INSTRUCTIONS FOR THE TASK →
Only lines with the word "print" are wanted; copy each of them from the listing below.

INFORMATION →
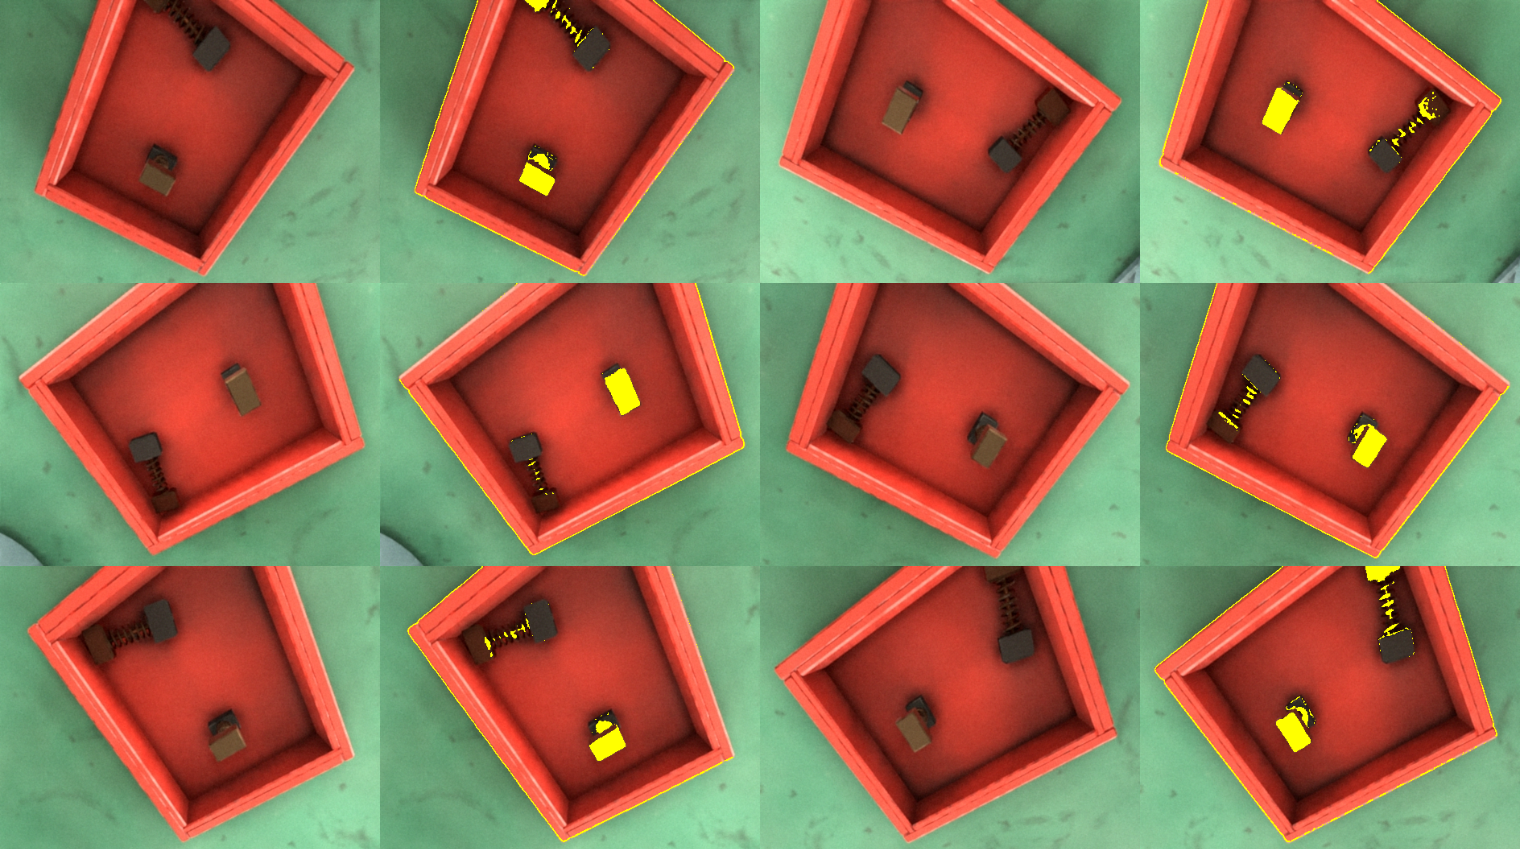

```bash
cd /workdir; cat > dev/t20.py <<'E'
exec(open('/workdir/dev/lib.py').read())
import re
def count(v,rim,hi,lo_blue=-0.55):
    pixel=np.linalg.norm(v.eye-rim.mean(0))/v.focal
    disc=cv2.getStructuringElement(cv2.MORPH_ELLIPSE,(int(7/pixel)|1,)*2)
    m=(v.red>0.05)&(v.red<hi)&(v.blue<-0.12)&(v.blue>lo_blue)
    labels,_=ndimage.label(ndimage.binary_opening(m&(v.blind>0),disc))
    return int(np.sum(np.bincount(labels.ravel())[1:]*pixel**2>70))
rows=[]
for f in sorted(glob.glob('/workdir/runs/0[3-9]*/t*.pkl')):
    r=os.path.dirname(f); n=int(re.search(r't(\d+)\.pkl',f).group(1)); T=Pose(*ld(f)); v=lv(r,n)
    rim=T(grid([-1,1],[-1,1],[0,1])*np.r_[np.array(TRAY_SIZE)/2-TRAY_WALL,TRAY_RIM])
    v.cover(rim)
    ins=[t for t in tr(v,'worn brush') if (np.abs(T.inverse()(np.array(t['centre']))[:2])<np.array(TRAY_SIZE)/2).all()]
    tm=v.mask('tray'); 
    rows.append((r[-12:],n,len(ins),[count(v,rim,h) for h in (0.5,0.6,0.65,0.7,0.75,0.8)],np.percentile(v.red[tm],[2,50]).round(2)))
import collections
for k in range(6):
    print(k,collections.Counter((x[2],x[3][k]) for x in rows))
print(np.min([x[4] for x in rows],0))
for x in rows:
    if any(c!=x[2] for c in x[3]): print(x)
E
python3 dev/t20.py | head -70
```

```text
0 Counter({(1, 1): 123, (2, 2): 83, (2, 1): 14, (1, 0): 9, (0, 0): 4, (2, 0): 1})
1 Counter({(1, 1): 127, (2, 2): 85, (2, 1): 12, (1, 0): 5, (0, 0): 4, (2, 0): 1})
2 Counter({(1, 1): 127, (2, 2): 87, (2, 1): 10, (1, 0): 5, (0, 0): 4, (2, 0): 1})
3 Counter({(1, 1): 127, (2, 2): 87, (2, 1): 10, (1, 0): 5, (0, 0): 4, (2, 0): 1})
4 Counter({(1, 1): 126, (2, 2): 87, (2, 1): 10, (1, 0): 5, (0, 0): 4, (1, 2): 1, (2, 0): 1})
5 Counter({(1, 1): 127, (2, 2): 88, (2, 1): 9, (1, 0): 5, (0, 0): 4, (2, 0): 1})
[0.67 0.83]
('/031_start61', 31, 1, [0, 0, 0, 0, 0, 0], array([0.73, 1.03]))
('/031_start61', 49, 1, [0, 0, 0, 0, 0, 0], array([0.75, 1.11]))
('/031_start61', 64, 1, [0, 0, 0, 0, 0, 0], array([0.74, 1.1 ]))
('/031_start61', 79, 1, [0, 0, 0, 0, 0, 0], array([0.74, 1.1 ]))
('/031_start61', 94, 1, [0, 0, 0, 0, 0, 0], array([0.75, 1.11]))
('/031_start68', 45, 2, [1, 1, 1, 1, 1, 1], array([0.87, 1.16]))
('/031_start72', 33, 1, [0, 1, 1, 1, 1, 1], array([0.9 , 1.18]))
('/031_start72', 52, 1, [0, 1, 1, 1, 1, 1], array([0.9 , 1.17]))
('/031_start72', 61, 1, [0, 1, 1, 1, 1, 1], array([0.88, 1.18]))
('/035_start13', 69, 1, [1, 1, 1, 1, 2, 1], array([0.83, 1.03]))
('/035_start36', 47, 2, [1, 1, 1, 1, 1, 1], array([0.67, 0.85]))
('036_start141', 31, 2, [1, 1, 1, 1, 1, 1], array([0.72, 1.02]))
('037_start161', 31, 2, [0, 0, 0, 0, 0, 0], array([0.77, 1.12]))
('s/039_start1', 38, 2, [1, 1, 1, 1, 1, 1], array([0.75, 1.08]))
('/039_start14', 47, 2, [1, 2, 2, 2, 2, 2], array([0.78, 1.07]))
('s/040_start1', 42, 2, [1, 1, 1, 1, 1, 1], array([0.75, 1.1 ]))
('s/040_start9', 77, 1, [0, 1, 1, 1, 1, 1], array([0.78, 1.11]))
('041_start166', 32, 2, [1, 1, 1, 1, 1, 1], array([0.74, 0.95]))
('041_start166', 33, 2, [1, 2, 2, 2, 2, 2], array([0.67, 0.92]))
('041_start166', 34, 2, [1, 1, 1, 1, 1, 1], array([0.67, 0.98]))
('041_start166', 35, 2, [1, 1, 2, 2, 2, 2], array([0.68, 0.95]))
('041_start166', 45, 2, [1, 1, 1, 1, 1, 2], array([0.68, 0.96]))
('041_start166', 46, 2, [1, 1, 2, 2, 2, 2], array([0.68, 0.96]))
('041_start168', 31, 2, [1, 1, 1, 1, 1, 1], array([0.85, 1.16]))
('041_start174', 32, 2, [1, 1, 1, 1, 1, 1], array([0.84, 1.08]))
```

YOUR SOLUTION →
    print(k,collections.Counter((x[2],x[3][k]) for x in rows))
print(np.min([x[4] for x in rows],0))
    if any(c!=x[2] for c in x[3]): print(x)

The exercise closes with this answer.